Re: [PATCH] readahead:add blk_run_backing_dev

[Date Prev][Date Next][Thread Prev][Thread Next][Date Index][Thread Index]

 



At 11:37 09/06/01, Wu Fengguang wrote:
>On Wed, May 27, 2009 at 11:06:37AM +0800, Hisashi Hifumi wrote:
>> 
>> At 11:57 09/05/27, Wu Fengguang wrote:
>> >On Wed, May 27, 2009 at 10:47:47AM +0800, Hisashi Hifumi wrote:
>> >> 
>> >> At 11:36 09/05/27, Wu Fengguang wrote:
>> >> >On Wed, May 27, 2009 at 10:21:53AM +0800, Hisashi Hifumi wrote:
>> >> >>
>> >> >> At 11:09 09/05/27, Wu Fengguang wrote:
>> >> >> >On Wed, May 27, 2009 at 08:25:04AM +0800, Hisashi Hifumi wrote:
>> >> >> >>
>> >> >> >> At 08:42 09/05/27, Andrew Morton wrote:
>> >> >> >> >On Fri, 22 May 2009 10:33:23 +0800
>> >> >> >> >Wu Fengguang <fengguang.wu@xxxxxxxxx> wrote:
>> >> >> >> >
>> >> >> >> >> > I tested above patch, and I got same performance number.
>> >> >> >> >> > I wonder why if (PageUptodate(page)) check is there...
>> >> >> >> >>
>> >> >> >> >> Thanks!  This is an interesting micro timing behavior that
>> >> >> >> >> demands some research work.  The above check is to confirm if it's
>> >> >> >> >> the PageUptodate() case that makes the difference.

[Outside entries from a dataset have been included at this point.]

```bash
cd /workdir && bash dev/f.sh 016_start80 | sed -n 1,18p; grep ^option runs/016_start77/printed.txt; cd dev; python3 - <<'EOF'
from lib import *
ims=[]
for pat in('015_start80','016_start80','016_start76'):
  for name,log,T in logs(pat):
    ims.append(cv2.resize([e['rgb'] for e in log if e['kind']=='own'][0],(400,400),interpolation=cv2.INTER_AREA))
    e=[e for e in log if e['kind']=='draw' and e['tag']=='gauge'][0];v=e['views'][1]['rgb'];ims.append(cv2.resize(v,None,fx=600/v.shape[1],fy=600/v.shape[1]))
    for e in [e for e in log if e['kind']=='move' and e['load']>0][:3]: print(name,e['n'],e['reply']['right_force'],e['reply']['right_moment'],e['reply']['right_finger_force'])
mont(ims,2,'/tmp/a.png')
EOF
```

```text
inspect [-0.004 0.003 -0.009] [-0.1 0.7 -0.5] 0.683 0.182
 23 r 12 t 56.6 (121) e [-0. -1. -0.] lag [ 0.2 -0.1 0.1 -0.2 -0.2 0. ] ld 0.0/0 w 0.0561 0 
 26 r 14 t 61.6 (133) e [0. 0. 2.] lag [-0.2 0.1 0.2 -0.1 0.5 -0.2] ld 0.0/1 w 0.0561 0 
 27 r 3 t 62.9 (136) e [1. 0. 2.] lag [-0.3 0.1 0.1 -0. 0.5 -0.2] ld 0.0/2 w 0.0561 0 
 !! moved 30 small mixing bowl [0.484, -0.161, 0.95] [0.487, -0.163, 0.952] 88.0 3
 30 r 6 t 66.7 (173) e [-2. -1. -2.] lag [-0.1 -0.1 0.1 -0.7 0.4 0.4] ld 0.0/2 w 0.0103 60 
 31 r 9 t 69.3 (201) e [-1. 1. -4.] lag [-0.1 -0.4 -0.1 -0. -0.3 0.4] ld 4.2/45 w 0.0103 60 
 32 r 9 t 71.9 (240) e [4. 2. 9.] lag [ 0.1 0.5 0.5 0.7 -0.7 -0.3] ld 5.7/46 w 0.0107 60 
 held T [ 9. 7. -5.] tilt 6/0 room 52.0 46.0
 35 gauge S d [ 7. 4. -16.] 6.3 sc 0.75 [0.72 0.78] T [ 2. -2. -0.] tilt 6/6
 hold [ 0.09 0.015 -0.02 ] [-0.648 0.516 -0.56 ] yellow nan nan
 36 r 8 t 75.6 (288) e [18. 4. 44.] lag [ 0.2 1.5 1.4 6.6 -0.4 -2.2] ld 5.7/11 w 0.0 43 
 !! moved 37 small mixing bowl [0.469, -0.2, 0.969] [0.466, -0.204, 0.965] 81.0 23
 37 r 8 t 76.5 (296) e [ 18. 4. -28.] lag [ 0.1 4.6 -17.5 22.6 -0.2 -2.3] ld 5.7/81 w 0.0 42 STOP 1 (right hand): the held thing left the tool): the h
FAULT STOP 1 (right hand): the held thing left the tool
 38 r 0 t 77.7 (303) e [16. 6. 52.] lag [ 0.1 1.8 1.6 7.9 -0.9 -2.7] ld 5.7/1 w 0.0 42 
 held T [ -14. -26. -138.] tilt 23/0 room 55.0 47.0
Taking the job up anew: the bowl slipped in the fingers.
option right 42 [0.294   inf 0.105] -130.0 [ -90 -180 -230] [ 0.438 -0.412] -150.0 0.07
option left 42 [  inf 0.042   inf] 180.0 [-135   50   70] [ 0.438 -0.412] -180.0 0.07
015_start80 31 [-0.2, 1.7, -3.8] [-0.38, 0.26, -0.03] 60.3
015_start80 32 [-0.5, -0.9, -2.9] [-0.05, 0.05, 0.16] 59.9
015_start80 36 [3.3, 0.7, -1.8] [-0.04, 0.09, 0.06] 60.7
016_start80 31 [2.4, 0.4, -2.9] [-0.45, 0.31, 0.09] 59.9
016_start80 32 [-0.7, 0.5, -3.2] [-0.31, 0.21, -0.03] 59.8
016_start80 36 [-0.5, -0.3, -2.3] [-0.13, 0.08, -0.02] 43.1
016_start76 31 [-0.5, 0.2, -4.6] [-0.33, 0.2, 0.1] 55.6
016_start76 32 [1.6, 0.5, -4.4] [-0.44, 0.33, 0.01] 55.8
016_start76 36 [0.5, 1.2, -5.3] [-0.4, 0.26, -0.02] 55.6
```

So why that case
>> >> >> >> >> happens so frequently so as to impact the performance? Will it also
>> >> >> >> >> happen in NFS?
>> >> >> >> >>
>> >> >> >> >> The problem is readahead IO pipeline is not running smoothly, 
>which is
>> >> >> >> >> undesirable and not well understood for now.
>> >> >> >> >
>> >> >> >> >The patch causes a remarkably large performance increase.  A 9%
>> >> >> >> >reduction in time for a linear read? I'd be surprised if the workload
>> >> >> >>
>> >> >> >> Hi Andrew.
>> >> >> >> Yes, I tested this with dd.
>> >> >> >>
>> >> >> >> >even consumed 9% of a CPU, so where on earth has the kernel gone to?
>> >> >> >> >
>> >> >> >> >Have you been able to reproduce this in your testing?
>> >> >> >>
>> >> >> >> Yes, this test on my environment is reproducible.
>> >> >> >
>> >> >> >Hisashi, does your environment have some special configurations?
>> >> >>
>> >> >> Hi.
>> >> >> My testing environment is as follows:
>> >> >> Hardware: HP DL580
>> >> >> CPU:Xeon 3.2GHz *4 HT enabled
>> >> >> Memory:8GB
>> >> >> Storage: Dothill SANNet2 FC (7Disks RAID-0 Array)
>> >> >
>> >> >This is a big hardware RAID. What's the readahead size?
>> >> >
>> >> >The numbers look too small for a 7 disk RAID:
>> >> >
>> >> >        > #dd if=testdir/testfile of=/dev/null bs=16384
>> >> >        >
>> >> >        > -2.6.30-rc6
>> >> >        > 1048576+0 records in
>> >> >        > 1048576+0 records out
>> >> >        > 17179869184 bytes (17 GB) copied, 224.182 seconds, 76.6 MB/s
>> >> >        >
>> >> >        > -2.6.30-rc6-patched
>> >> >        > 1048576+0 records in
>> >> >        > 1048576+0 records out
>> >> >        > 17179869184 bytes (17 GB) copied, 206.465 seconds, 83.2 MB/s
>> >> >
>> >> >I'd suggest you to configure the array properly before coming back to
>> >> >measuring the impact of this patch.
>> >> 
>> >> 
>> >> I created 16GB file to this disk array, and mounted to testdir, dd to 
>> >this directory.
>> >
>> >I mean, you should get >300MB/s throughput with 7 disks, and you
>> >should seek ways to achieve that before testing out this patch :-)
>> 
>> Throughput number of storage array is very from one product to another.
>> On my hardware environment I think this number is valid and
>> my patch is effective.
>
>What's your readahead size? Is it large enough to cover the stripe width?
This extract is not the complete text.